Medizin und Rückenschmerzen
Auf den folgenden Seiten wird auf die klassischen, sogenannten schulmedizinischen Aspekte bei chronischen Rückenschmerzen eingegangen. Es werden unter anderem folgende Themen behandelt:
Abklärung von Rückenschmerzen
Behandlung von chronischen Rückenschmerzen
Medikamente bei chronischen Rückenschmerzen
Operationen bei chronischen Rückenschmerzen
Die Untersuchung bei Rückenschmerzen
Bei der Enstehung von chronischen Rückenschmerzen werden zwei Arten von Rückenschmerzen unterschieden. Zum einen der sogenannte spezifische Rückenschmerz bei dem eine fassbare Ursache erkenntlich ist, zum anderen der sogenannte unspezifische Rückenschmerz, der sich nicht aus körperlichen Veränderungen heraus erklären lässt. Die klassischen schulmedizinischen Behandlungsstrategien gegen chronische Rückenschmerzen konzentrieren sich einerseits auf die Bekämpfung des Schmerzgeschehens, andererseits auf eventuell fassbare Veränderungen wie z.B. Bandscheibenvorfälle.
Der spezifische Rückenschmerz ist durch eine körperlich fassbare Veränderung bedingt. Beispiele dafür sind immunologische Erkrankungen des rheumatischen Formenkreises wie beispielsweise die rheumatoide Arthritis, entzündlich-immunologische Erkrankungen wie die Borreliose, oder auch Tumorerkrankungen. Auf die Problematik des Bandscheibenvorfalls bei Rückenschmerzen habe ich auf den einführenden Seiten hingewiesen. Der spezifische Rückenschmerz ist aber weitaus die seltenere Ursache, viel häufiger sind die sogenannten unspezifischen Rückenschmerzen, bei denen man keine fassbare körperliche Veränderung feststellen kann.
Die Abklärung ob es sich bei Rückenschmerzen um die spezifische oder unspezifische Form des Schmerzes handelt ist Sache des Arztes, weshalb Sie bei Rückenschmerzen Ihren Arzt konsultieren sollten. Ihr Arzt wird bei der Untersuchung das Augenmerk auf die Feststellung von spezifischen Ursachen legen. Im Folgenden soll kurz der Ablauf der medizinischen Untersuchung dargestellt werden.
Zu Beginn steht die Befragung.
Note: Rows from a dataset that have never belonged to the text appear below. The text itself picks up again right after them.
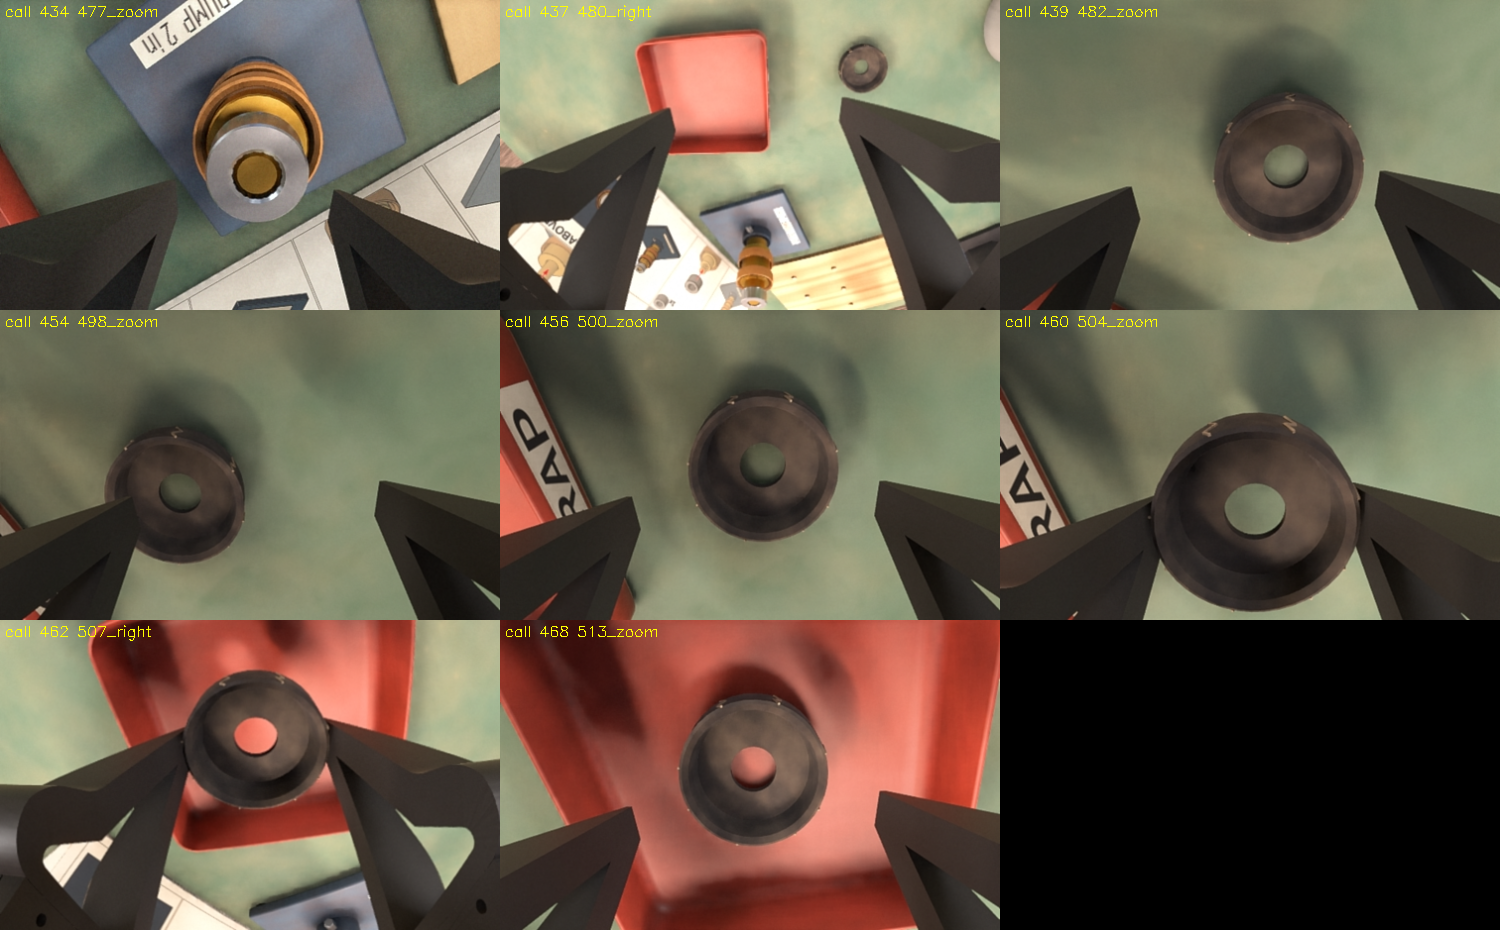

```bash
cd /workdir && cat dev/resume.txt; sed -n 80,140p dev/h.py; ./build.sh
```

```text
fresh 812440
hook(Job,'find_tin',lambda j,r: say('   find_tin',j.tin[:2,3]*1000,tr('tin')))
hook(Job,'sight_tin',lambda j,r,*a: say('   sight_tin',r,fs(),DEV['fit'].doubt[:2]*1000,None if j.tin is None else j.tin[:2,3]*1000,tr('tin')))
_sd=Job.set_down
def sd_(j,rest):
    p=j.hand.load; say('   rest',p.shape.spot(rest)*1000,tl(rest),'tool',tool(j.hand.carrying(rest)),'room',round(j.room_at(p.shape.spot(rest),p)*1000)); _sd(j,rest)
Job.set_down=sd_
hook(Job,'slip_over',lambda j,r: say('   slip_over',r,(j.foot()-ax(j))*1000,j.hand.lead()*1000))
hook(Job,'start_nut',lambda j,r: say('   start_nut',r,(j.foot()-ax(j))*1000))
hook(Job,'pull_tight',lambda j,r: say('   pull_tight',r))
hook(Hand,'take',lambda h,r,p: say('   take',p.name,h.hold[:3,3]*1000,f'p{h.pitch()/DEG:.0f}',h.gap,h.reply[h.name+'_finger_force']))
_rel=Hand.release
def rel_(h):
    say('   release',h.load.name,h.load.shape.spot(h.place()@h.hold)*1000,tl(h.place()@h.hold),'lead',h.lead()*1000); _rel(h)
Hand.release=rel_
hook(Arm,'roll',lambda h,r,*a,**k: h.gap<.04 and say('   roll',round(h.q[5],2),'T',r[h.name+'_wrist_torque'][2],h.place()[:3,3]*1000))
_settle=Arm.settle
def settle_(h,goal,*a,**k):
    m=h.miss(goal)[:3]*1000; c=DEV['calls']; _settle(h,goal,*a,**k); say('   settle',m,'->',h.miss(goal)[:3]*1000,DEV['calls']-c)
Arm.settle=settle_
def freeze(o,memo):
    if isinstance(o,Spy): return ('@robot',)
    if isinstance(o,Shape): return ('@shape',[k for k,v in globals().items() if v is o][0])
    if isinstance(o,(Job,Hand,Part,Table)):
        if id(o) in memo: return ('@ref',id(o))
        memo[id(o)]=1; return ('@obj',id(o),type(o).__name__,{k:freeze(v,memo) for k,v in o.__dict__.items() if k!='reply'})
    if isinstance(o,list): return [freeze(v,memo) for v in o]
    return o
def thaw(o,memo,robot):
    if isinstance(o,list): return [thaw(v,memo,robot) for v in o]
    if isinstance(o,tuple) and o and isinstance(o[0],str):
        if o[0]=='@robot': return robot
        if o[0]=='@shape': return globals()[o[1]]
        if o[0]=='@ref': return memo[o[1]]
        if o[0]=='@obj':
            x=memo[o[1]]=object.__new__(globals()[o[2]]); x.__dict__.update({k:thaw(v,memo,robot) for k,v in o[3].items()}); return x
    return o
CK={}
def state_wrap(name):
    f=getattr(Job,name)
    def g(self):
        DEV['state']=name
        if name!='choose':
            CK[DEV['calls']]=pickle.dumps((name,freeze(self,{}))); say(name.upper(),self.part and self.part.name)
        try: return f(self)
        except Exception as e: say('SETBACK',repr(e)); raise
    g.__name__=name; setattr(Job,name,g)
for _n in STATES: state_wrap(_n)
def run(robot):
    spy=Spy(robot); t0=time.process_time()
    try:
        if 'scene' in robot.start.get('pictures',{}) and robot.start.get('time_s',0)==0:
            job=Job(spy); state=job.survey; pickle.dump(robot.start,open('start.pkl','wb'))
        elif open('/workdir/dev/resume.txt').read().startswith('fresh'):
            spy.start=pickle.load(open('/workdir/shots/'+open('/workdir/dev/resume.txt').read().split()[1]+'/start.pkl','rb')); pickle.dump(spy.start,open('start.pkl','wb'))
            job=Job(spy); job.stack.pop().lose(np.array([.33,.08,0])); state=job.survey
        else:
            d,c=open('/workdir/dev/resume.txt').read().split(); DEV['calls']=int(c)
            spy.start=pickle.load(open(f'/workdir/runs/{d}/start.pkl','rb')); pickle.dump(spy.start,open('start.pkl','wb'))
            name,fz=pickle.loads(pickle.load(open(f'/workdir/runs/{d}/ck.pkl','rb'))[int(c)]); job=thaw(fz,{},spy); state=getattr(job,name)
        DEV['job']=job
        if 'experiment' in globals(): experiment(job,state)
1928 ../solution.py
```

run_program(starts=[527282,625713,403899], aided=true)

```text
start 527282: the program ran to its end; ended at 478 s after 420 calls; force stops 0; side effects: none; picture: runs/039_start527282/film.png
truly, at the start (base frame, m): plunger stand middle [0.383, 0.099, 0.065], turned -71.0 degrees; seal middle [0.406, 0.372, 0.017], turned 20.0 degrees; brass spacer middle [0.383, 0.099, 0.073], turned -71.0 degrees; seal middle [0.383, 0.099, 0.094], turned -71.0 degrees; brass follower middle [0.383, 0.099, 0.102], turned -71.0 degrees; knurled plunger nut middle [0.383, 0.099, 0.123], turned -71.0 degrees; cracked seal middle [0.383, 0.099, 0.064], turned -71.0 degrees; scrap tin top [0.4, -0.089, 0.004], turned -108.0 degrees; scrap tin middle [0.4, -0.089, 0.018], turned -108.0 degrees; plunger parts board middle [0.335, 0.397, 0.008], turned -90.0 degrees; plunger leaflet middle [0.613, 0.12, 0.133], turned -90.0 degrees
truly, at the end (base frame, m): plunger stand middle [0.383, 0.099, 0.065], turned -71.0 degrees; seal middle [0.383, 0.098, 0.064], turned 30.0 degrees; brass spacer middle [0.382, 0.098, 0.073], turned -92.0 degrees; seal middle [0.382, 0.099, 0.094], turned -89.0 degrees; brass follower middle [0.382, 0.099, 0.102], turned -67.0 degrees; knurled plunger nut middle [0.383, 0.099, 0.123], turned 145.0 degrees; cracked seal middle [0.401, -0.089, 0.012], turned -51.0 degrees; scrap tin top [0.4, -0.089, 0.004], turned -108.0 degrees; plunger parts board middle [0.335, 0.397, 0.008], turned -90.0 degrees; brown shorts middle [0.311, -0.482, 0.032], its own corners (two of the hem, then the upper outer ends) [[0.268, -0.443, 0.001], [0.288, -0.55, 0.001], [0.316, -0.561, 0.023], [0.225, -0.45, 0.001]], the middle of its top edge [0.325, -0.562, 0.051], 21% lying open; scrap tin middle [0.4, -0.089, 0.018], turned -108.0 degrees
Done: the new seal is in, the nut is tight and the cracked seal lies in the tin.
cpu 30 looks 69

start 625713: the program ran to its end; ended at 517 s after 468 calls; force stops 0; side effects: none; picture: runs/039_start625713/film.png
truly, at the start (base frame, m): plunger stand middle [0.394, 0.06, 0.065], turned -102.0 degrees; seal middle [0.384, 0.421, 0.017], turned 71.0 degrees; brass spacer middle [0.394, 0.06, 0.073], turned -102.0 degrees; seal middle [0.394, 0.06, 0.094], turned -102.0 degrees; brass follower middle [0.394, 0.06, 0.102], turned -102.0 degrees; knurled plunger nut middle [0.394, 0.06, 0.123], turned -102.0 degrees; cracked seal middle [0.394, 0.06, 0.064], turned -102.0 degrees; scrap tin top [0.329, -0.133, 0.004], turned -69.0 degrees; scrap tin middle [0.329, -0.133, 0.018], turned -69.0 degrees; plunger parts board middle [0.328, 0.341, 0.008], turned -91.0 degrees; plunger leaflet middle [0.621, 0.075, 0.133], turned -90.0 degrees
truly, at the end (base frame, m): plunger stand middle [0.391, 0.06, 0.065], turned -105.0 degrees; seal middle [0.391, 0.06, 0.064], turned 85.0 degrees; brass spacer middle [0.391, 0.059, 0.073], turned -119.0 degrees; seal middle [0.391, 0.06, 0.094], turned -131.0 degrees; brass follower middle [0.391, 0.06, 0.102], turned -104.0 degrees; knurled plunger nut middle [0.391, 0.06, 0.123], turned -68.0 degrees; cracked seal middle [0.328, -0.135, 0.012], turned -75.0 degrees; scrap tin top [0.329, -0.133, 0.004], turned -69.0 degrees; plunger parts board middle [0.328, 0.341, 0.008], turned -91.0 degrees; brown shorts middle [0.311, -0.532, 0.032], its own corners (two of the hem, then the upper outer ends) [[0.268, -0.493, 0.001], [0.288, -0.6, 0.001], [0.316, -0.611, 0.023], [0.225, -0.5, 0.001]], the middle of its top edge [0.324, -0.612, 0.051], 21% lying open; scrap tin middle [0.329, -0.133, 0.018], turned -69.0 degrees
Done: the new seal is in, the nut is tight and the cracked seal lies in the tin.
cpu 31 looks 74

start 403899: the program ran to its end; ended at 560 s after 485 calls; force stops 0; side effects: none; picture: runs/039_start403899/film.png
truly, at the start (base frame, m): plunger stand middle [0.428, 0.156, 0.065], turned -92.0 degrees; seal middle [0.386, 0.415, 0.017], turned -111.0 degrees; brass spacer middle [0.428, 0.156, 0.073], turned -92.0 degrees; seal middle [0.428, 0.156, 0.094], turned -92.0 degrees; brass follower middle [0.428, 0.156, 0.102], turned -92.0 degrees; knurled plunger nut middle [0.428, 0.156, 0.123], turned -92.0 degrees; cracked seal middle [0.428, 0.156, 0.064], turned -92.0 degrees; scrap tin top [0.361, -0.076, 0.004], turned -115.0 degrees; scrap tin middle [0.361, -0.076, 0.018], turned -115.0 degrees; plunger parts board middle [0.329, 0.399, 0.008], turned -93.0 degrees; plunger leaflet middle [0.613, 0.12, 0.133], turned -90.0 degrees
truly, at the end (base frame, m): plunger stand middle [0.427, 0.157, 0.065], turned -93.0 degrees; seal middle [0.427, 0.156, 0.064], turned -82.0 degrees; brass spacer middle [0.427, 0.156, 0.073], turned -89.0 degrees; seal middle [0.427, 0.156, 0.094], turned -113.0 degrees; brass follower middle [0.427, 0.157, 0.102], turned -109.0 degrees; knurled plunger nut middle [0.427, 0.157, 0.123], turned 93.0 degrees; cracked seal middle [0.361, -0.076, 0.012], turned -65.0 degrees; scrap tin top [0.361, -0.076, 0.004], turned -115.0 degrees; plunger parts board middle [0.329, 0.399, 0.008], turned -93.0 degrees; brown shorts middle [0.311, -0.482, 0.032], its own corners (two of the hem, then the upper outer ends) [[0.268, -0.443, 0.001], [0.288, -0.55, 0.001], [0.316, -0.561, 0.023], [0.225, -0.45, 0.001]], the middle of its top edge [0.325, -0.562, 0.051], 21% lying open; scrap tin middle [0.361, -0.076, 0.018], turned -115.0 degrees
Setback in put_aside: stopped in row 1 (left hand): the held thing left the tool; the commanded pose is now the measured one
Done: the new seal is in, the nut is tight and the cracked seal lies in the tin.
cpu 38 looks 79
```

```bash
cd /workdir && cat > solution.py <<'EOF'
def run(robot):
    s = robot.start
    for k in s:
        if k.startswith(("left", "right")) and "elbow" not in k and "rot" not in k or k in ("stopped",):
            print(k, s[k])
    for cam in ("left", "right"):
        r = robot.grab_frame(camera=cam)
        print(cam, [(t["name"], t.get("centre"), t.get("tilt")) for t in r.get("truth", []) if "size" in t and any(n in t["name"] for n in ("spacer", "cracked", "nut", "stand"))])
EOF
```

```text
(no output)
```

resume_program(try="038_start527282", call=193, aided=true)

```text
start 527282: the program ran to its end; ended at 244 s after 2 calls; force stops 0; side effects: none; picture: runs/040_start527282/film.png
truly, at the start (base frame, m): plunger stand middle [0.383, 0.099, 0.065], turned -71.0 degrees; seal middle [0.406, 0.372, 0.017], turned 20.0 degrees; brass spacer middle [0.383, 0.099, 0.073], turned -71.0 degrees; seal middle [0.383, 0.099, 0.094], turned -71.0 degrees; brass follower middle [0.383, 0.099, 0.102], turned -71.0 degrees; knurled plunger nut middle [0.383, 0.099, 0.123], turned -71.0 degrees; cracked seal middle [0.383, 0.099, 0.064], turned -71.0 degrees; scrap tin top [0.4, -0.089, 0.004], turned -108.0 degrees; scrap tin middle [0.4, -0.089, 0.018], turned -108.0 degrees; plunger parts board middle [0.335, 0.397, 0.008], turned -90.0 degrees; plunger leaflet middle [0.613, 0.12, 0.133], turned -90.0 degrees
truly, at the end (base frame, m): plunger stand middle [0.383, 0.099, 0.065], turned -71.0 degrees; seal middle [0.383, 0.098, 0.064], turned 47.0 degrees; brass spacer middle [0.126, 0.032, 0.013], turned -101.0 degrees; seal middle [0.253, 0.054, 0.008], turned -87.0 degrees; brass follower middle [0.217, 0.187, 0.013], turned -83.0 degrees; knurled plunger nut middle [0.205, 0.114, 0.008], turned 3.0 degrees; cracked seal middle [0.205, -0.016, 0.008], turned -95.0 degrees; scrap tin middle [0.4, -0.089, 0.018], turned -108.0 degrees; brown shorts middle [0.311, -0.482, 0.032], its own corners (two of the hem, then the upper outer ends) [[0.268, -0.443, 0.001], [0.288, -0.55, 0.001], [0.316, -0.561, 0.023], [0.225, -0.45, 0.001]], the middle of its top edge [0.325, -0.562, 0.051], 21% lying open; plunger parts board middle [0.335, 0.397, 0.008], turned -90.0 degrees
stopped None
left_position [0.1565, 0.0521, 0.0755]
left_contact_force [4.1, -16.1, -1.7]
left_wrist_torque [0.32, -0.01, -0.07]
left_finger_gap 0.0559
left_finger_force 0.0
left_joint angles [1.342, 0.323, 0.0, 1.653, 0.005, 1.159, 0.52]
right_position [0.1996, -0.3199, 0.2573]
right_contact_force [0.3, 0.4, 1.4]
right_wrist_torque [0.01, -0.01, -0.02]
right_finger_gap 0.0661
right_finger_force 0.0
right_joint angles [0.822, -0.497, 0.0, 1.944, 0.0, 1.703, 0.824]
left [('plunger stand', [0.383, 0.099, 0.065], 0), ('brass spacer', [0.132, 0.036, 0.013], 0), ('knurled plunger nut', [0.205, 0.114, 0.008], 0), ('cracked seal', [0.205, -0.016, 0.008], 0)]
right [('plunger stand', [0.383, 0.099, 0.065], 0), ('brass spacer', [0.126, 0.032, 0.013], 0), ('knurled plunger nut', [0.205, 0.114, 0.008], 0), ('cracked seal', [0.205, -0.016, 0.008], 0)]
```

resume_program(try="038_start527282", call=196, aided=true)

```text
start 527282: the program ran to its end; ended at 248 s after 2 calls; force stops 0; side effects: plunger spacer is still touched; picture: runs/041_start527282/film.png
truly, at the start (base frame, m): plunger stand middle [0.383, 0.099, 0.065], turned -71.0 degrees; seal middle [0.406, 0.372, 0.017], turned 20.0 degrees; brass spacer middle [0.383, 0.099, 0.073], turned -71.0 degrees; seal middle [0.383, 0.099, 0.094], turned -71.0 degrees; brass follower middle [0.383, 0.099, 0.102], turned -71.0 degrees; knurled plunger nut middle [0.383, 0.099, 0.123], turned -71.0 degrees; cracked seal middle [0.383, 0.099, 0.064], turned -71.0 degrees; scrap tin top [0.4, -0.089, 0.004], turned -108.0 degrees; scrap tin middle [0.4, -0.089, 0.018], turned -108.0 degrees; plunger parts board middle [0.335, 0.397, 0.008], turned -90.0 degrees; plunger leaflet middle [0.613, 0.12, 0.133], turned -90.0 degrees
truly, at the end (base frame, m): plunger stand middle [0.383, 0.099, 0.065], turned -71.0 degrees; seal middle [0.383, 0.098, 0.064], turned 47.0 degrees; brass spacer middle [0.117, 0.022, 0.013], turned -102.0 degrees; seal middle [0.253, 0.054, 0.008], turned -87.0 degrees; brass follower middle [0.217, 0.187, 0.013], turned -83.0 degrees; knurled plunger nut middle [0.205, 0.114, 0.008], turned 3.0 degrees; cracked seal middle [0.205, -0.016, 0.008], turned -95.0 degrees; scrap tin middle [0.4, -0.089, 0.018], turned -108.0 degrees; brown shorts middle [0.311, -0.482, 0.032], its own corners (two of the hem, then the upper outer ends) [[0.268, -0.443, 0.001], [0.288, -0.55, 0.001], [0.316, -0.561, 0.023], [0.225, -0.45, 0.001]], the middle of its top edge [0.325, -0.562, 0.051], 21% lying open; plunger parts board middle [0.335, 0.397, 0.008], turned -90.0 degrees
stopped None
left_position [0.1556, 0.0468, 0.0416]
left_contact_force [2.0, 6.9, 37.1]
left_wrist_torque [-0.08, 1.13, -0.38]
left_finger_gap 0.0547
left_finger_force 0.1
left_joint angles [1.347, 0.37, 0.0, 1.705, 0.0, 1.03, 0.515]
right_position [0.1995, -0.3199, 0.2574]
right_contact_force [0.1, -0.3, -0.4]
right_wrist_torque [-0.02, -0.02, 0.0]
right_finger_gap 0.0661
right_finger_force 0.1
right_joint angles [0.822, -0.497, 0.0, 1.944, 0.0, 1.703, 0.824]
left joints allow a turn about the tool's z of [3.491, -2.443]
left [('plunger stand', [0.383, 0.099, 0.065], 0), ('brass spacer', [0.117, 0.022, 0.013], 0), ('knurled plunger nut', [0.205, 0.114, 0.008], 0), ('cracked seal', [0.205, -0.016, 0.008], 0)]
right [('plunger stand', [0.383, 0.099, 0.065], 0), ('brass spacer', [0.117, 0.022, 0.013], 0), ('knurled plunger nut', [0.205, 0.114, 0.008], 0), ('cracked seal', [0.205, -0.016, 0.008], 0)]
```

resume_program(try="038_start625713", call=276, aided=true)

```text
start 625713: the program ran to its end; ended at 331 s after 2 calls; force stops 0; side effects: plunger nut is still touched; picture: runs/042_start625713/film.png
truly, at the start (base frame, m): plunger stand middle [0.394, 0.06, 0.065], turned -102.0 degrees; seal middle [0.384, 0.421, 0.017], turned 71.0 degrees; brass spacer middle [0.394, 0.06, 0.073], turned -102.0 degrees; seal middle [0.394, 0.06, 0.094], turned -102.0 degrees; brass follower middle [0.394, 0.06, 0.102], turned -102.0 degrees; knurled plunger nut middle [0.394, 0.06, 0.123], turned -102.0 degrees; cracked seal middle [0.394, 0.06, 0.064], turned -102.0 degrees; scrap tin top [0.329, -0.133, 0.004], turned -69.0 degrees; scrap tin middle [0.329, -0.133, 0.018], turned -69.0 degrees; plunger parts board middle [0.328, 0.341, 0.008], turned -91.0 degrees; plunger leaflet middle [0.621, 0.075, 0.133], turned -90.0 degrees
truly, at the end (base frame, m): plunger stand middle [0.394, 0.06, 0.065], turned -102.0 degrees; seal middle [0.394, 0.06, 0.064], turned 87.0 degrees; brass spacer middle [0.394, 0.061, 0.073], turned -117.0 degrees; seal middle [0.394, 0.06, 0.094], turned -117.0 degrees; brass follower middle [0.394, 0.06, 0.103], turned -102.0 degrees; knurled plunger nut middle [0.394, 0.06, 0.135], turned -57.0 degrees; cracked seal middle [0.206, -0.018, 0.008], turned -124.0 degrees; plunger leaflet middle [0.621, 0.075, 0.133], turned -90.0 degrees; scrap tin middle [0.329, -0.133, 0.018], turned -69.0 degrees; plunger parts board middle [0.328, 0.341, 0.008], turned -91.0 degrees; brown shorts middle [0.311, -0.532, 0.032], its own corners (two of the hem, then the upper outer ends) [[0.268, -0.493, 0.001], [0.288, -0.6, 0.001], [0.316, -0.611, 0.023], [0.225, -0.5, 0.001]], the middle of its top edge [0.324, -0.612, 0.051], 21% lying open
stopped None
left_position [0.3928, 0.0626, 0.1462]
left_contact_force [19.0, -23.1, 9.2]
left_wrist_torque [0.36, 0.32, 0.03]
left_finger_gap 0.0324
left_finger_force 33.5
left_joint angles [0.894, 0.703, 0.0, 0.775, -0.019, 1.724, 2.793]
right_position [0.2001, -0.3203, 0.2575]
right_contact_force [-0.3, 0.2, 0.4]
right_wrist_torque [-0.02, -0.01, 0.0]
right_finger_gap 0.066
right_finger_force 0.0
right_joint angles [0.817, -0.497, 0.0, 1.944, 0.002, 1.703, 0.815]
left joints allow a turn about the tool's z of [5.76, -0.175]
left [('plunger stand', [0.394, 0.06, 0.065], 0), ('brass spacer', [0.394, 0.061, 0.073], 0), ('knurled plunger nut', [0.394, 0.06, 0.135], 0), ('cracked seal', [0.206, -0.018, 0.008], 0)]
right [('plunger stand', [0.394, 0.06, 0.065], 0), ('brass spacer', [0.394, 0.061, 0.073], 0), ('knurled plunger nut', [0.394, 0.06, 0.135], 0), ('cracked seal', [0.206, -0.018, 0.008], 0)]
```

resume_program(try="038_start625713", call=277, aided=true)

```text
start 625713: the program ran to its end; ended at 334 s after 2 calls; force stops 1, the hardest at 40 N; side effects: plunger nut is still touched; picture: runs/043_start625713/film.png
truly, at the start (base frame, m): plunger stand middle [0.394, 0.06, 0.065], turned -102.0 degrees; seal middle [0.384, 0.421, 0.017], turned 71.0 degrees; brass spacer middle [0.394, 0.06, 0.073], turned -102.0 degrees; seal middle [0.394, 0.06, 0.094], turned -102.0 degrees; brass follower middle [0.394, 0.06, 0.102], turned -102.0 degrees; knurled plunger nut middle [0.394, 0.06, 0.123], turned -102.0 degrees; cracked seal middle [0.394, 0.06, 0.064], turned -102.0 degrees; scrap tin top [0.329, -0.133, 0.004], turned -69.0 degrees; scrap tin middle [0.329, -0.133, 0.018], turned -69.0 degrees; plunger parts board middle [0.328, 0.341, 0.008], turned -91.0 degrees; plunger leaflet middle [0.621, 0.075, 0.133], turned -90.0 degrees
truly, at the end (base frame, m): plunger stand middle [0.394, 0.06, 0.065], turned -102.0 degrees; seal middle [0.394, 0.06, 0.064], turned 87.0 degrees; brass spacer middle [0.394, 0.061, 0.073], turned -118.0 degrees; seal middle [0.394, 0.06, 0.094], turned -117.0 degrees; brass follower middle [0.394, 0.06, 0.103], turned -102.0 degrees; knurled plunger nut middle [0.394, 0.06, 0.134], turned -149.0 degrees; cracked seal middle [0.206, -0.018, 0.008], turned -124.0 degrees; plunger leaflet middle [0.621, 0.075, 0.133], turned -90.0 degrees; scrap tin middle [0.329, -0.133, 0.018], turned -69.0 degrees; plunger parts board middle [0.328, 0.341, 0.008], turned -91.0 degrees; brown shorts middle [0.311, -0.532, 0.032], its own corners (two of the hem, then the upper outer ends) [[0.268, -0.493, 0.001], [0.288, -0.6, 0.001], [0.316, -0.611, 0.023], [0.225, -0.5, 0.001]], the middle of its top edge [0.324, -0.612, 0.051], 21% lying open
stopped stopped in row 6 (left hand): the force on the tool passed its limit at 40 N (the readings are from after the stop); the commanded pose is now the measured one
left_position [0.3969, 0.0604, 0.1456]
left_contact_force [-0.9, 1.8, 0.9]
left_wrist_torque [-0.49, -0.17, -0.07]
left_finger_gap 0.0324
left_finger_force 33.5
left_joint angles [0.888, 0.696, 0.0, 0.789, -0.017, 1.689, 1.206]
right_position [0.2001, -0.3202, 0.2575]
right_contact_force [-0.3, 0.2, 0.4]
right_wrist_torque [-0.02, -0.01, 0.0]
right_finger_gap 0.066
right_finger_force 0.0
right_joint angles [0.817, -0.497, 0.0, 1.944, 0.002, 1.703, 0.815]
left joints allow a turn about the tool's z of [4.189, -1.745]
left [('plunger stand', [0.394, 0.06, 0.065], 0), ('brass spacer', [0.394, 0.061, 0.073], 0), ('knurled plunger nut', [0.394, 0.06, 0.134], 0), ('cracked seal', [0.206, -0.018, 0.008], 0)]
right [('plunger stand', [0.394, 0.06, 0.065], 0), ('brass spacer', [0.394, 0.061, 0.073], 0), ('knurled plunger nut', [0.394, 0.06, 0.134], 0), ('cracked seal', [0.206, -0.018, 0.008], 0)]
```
Dabei steht die Charakteristik des Schmerzes im Mittelpunkt. Folgende Symptome geben beispielsweise Hinweise, dass es sich bei dem Rückenschmerz eher um einen spezifischen Rückenschmerz handelt.
- Die Rückenschmerzen sind unabhängig von gewissen Bewegungen oder Haltungen.
- Sie haben primär nur Nachts Rückenschmerzen.
- Sie haben konstante Beinschmerzen mit Ausfallserscheinungen (z.B. starke einseitige Muskelschwäche oder Taubheit im Bein mit konstanten Beinschmerzen).
- Die Schmerzen sind im Bein viel stärker als im Rücken.
- Sie haben Rückenschmerzen mit plötzlichem Kontrollverlust der Blasen- oder Darmfunktion.
- Sie haben Rückenschmerzen in Verbindung mit Fieber.
- Sie haben Rückenschmerzen in Verbindung mit Unwohlsein und allgemein reduziertem Gesundheitszustand (schlapp, müde), speziell bei vorausgegangener Operation wegen einer Tumorerkrankung.
- Akut auftretende Rückenschmerzen nach einem Unfall (z.B. Sturz).
Die Schmerzen wandern, das heisst der Schmerz ist zeitweilig an einem Ort (z.B. Rücken), dann wieder in den Beinen oder Armen und nicht genau zu beschreiben.
Ein zweiter wichtiger Aspekt ist, ob eine Lähmung oder eine Gefühlsstörung im Bein vorliegt. Diese Frage ergibt einen Hinweis ob ein Bandscheibenvorfall vorliegt der auf einen Nerv drückt. Zu diesem Zweck müssen Sie meist auf dem Zehenballen oder den Fersen stehen.
Die weiteren Untersuchungen hängen von den oben erhobenen Befunden ab. Wird ein Bandscheibenvorfall vermutet wird meist eine sogenannte Kernspintomographie durchgeführt, die einen Aufschluss darüber gibt, ob durch einen Bandscheibenvorfall ein Nerv abgedrückt wird.Röntgenuntersuchungen sind nur in seltenen Fällen und bei speziellen Fragestellungen nötig, ebenso Blutuntersuchungen.